News Stories
Print Edition: 06/20/2008

Forgotten magazine aimed to bolster faith

A 1920 issue of The East Portland Catholic Monthly.

A 1920 issue of The East Portland Catholic Monthly.

Forgotten magazine aimed to bolster faith

More than 90 years ago, St. Francis Parish in Portland began publishing a monthly magazine to comment on politics, tell inspirational stories of Catholic life and strengthen knowledge of the faith.

The East Portland Catholic Monthly began around 1913, but it is not clear how long it was published. The Sentinel this spring obtained five issues purchased at a garage sale, with the latest issue dated June 1921.

Local Catholic historians, and St. Francis Parish leaders, had not heard of the publication.

The magazine — usually 32 to 38 pages in length according to our samples — carried devotional columns and parish news, like a report on first Communion day, 1920.

“In a few words, but in words that went straight to the hearts of all present, adults as well as children, Father McNamee, the pastor, spoke to the Communicants on the dignity of the great Sacrament they were about to partake of and on the great privilege that was theirs this day,” wrote the correspondent, who is unnamed.

Other sacraments, including marriages, received notice.

Entire pages were given over to listing the names of parish donors, along with the amount of their giving. Gifts for the May 1920 building fund collection ranged from $15 from W.J. Corcoran to 50 cents from P.J. Kinnier.

Some articles were lifted from the pages of national Catholic periodicals like America magazine and The New World of Chicago.

There was a children’s corner, which carried stories of young saints, poems and short stories with a lesson. In the issue of February, 1917, an unattributed tale portrays an earnest Catholic boy who helps a neighbor woman gradually understand the faith and embrace Jesus. In the end, he becomes a priest and the woman joins the church, receiving Communion from him for the first time.

There is an occasional article about mission work in rural America and the pages have sporadic pious drawings.

On occasion there is practical household advice, a precursor to the advertorial.

“Cold or hot — in summer or winter — macaroni is always wholesome, nutritious and appetizing in whatever form you use it,” says a corner of the June, 1918 magazine. It goes on to offer a recipe for macaroni with clams and then gives the address of the Oregon Macaroni Company on East 8th Street.

The magazine had a good supply of advertisers, including the Wright Candy Company of East Burnside Street, Beaver Electric on Grand Avenue and J.L. Austin Tin and Sheet Metal at Alder and Grand.

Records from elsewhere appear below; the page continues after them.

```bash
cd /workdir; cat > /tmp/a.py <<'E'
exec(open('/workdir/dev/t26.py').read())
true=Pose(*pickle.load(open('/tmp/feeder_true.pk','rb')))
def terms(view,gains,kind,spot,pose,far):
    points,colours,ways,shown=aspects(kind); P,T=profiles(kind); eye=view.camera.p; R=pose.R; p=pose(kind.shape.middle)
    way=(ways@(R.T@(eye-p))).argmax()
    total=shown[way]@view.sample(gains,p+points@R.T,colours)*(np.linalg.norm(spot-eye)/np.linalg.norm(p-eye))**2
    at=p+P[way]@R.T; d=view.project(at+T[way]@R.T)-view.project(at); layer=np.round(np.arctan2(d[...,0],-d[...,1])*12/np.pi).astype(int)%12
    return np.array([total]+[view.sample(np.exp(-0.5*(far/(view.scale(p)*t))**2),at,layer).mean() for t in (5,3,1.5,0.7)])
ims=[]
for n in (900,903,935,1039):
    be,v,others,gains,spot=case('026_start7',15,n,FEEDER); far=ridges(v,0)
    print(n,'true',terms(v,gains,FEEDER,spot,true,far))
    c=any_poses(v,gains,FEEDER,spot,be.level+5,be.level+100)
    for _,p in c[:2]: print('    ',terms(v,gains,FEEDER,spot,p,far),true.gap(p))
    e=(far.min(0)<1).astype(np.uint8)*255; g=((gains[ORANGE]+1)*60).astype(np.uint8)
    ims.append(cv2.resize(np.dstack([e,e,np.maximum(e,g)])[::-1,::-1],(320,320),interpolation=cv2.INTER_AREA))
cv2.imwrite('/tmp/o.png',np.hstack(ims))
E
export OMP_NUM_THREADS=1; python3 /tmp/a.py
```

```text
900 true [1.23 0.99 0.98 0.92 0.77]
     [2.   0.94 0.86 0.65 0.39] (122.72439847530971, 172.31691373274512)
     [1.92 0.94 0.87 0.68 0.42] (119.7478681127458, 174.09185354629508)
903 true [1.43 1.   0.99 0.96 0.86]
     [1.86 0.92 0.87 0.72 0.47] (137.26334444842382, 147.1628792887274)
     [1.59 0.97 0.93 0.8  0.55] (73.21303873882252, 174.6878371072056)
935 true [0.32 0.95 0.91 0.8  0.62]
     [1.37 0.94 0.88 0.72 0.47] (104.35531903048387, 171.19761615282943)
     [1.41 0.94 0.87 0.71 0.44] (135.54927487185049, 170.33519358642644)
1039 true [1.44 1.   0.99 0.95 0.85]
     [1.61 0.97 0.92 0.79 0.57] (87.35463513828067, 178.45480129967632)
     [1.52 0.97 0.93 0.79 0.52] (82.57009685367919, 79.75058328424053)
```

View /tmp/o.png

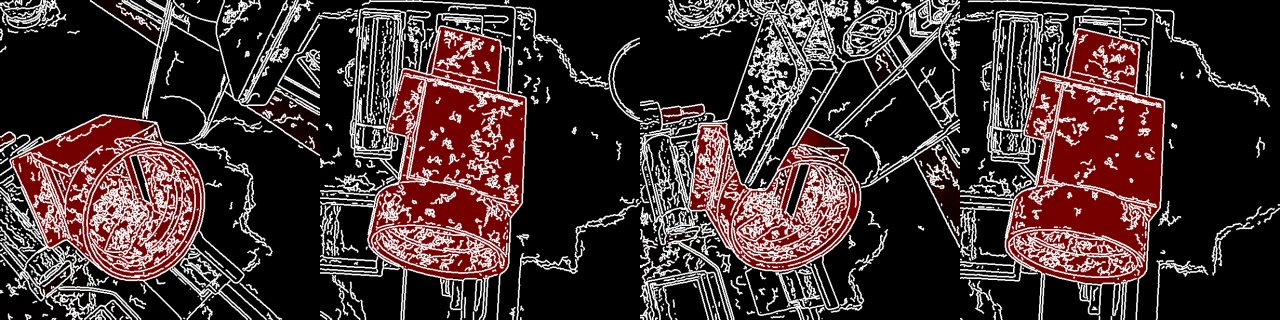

Like the Sentinel, the magazine had a column called the Question Box. The writer was Father William Kress of Cleveland, Ohio. He parried questions from skeptics who asked the see the pope’s credentials as Jesus’ representative and fielded controversial subjects like abortion and birth control, which were hot topics even in 1920.

In the June issue of that year, a questioner reported that his doctor had said that killing an unborn child was no different than killing an animal.

“You have a peach of a doctor — forgive the slang,” Father Kress wrote sarcastically. “He might be the making of a good horse doctor, but I would not advise you to set him up as a preacher of Christian morals. What an acute insight he possesses, being able to draw a line to the exact point where a brute animal, full brother to the colt and puppy, is transformed into a human being, with intellect and soul.”

The motto of the magazine was: “To do good for the Parish and this Community.”